February 07, 2003

The Personal and Koinonia

First of all, go to Karl's blog and read his post there. I'm going to use it as a platform and background for my comments today. Refer also to John D. Zizioulas' Being as Communion, pp. 27-65 (the first chapter of the book).

Tripp has allowed an opening in his paradigm of personal experience as foundational to Faith and life. He has allowed the influence of external experience (others, the Church, etc.) to offer the sort of correction to personal experience that one might deem necessary. Karl rightly points out that we need to stop for a moment and take a look at what we mean by personal/individual and corporate. Just these very issues have come to the fore over at Jeff's blog with regard to Paul's language and theology and preeminently in Jeff's wrestling with new liturgies coming up in the seminary chapel.

It seems obvious to me there's a huge problem here with the personal/individual paradigm. Tripp and others who espouse it seem to me to barely get off the go-space into contradictory experiences before we're lifting up the banner of autonomy and non-coercion and backing away from the corporate. What we're left with is something like a chaos. Proponents of this view celebrate this and read this viewpoint back into the early histories of the Church. "See," the remarks sometimes go, "we're just like the early Church. Things were a mess then. They still are. Everybody believed contradictory things, but we all had koinonia, or participation in the Body and fellowship."

But is that really true? First of all, was there really all that diversity? And if so, of what did that diversity consist? A straightforward reading of the revelant texts would indicate that where diversity existed one would find in it, heresy. I know. I know. Already my pro-diversity friends have their backs up. "How dare you call me, so-and-so, whoever, a heretic?" Easy there. I'm just saying that the diversity was rife among heretics. The Church very early on developed a strong unity and conformity of belief and worship. Just read Clement of Rome, Ignatios of Antioch, and Justin Martyr from the very end of the first century (Justin was mid-second century). Then dive into Cyprian of Carthage and Hippolytus of Rome. Then take a ride with the Cappadocians. You will be amazed, as was I when I read them, at the thorough uniformity of belief of different persons in different eras, in different geographical areas. Even those whose teachings (or rather, portions of them) were later condemned shared an astounding uniformity of belief: Tertullian, Origen. That's why we still use significant aspects of their works. Some of what they wrote is clearly the belief of the Church.

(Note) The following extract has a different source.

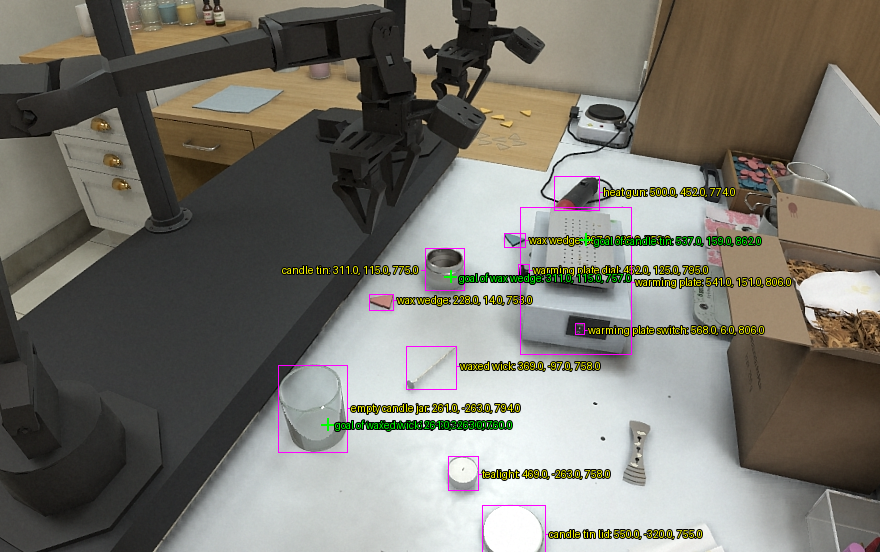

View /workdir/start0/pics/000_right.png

And all, of this, folks, within the development (really clarification) of dogma through these wild and wooly early centuries.

I heartily doubt my account laid to rest the skepticisms of those who are opposed to this sort of reading anyway, but it needs to be said.

My main point however, is to piggy-back on Karl's blog. The concepts of personhood and individuality as we understand them today, were not what the early Church believed. As Zizioulas points out so clearly, the New Testament sees the "individual" Christian fundamentally in terms of the Body. No Christian is separate from the Body. No one, according to Paul in 1 Corinthians 10-14 and Ephesians 1-4, etc., can even be a Christian apart from the Body of Christ. So if we are to disagree with the Body, we have a dangerous situation on our hands such that we are separating ourselves from the Body by our own decision, or at least potentially so. (I am leaving aside the question of who/what constitutes the Body in our day. Just take my use of Body in the most generic biblical sense--if that's not a contradiction--possible. In other words, I'm not arguing for/against Eastern Orthodox, Roman Catholic, Anglican, or Protestant.)

The paradigm of those who propose the personal experience as the foundation to the Christian life, then, first of all find themselves in a contretemps. On the one hand, they are in fundamental disagreement with Scripture and the the Fathers and Mothers of the Church. But more to the point, they have no real basis for establishing koinonia. According to Scripture, koinonia is founded on/found only in, the Body of Christ (Acts 2.42ff, 1 Corinthians 10, 11; Ephesians 4.1-11, etc.). If we found koinonia on personal experience, what does one do when there are so many contradictory experiences? Practically speaking? We split the Church. So we have Rite I services and Rite II services. We have traditional hymns services, and contemporary music services. We have youth services and adult services. In short, we have consumer Christianity, or "consumeranity."

Now, I know one objection will be: our personal experience is located in our relationship with God/Christ, and through God/Christ we have koinonia. The Church doesn't matter all that much, then, in this regard. To which I reply: Prove from Scriptures and/or the Fathers that koinonia is through our own personal experiences of God, apart from the Church, and I'll back off my comments and rethink my paradigm.

But if our koinonia is only through the Body of Christ and in that Body with one another, then personal experience cannot be the foundation of our koinonia nor of our belief.